Line a 9.5-inch (24 cm) springform pan with parchment paper.
In a large bowl, beat the eggs with the granulated sugar using electric beaters until the mixture is pale.
Gradually add the vegetable oil in a stream, while continuing to beat, and then the milk.
Add the flour and baking powder, and continue to mix with the beaters until you have a smooth batter.Pour half of the prepared batter into the cake pan and bake it at 350°F (180°C) for fifteen minutes.
Meanwhile, wash the apples, peel, and dice half of them, and slice the other half without peeling.

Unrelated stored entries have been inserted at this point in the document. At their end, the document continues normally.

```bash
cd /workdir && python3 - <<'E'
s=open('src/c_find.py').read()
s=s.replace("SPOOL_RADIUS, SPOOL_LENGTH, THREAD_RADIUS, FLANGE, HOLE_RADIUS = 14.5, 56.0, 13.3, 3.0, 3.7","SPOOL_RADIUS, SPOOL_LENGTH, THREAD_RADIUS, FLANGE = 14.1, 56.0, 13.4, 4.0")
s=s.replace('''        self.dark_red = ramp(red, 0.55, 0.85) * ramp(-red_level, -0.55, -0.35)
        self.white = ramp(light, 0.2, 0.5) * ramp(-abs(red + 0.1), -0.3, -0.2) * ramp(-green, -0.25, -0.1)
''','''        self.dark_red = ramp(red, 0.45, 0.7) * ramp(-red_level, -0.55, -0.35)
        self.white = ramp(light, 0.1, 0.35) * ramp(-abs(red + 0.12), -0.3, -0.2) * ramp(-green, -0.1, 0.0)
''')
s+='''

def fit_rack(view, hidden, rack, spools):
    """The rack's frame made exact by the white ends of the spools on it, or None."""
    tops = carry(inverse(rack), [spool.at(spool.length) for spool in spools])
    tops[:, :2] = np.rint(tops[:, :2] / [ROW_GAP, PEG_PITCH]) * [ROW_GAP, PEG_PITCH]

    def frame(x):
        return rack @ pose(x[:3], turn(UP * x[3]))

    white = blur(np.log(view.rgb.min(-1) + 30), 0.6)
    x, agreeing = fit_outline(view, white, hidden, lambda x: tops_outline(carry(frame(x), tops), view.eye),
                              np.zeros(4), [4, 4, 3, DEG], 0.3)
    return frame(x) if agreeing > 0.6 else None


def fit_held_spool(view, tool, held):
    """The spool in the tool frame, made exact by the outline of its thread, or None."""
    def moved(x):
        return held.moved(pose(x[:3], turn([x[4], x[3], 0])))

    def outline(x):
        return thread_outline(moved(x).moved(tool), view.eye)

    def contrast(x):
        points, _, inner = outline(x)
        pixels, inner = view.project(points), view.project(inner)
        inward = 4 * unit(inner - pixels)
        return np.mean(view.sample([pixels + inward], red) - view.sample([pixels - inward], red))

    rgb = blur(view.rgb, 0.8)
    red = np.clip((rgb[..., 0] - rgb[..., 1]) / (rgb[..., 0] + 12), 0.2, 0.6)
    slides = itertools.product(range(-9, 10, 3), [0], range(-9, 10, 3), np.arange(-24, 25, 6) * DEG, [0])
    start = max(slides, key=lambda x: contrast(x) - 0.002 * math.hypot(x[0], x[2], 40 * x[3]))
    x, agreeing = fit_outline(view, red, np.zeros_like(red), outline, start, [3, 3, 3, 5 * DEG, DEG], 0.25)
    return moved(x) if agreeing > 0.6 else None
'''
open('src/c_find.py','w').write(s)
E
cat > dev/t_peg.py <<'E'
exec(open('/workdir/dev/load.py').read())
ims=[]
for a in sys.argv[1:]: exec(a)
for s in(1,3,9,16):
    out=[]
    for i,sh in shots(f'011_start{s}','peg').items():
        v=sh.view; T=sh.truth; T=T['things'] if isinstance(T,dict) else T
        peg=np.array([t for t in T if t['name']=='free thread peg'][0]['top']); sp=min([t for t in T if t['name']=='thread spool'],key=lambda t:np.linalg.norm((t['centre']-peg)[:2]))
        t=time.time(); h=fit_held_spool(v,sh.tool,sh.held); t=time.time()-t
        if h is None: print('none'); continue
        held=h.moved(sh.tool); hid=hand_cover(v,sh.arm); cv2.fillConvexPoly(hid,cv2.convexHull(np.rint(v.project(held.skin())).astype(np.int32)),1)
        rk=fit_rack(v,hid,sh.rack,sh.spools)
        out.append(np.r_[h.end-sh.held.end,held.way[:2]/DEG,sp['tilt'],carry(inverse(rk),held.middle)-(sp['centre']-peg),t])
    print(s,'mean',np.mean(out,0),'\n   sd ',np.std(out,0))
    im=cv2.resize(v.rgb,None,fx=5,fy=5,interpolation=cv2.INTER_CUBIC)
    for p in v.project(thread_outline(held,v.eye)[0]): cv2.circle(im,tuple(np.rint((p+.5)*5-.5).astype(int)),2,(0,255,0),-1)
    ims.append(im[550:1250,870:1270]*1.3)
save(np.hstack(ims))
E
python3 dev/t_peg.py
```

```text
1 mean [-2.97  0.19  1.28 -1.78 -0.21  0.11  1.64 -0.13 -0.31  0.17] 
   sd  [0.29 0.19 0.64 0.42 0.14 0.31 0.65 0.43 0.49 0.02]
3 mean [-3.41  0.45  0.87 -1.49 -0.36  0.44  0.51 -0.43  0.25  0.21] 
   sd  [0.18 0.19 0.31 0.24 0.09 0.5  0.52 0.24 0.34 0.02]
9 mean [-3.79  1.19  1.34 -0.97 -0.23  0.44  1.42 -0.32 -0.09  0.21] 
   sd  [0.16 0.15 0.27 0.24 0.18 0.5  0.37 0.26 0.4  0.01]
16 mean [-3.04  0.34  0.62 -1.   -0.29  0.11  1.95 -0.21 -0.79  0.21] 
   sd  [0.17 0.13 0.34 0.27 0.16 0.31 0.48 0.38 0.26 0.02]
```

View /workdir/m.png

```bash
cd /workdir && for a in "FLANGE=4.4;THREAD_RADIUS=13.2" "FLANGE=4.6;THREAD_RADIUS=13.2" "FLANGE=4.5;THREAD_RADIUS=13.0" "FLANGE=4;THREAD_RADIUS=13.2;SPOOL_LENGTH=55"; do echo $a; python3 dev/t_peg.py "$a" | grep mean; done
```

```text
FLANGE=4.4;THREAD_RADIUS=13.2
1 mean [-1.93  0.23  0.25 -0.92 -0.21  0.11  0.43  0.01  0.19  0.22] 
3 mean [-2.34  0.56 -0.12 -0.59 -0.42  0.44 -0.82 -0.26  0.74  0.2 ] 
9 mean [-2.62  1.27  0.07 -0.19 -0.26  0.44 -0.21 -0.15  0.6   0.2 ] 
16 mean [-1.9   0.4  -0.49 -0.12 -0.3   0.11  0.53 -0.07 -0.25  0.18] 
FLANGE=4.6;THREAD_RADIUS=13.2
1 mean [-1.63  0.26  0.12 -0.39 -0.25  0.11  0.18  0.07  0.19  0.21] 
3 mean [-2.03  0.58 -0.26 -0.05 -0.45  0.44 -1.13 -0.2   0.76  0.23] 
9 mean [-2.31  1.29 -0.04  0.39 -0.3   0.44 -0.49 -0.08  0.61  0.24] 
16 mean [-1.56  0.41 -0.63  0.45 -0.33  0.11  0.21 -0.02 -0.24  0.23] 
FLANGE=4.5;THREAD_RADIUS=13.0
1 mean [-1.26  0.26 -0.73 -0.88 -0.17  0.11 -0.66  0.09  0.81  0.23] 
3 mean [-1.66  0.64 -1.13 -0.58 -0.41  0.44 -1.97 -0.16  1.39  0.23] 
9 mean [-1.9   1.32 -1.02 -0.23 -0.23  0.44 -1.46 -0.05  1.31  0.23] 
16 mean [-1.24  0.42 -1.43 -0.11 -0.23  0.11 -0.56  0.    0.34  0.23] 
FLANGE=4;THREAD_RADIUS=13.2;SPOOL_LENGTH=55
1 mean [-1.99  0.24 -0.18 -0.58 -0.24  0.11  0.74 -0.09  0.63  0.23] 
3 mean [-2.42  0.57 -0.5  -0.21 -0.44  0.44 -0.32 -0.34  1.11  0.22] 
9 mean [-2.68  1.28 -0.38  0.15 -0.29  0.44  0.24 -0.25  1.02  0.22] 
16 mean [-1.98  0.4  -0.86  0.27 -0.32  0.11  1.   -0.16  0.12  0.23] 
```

After the fifteen minutes of baking, remove the cake pan from the oven and spread the jam over the surface of the cake, leveling it with the back of a spoon.Scatter the diced apples over the jam and pour the remaining half of the cake batter over them.
Arrange the apple slices in a circular pattern on the surface of the batter, and sprinkle with brown sugar and a bit of ground cinnamon.
Bake again at 350°F (180°C) for thirty-five minutes, performing the toothpick test at the end to check if it’s done: it should come out dry when inserted into the cake.
Remove from the oven, allow to cool completely, and transfer your poured cake with apples and jam onto a serving plate or platter.
Decorate with powdered sugar as desired and serve.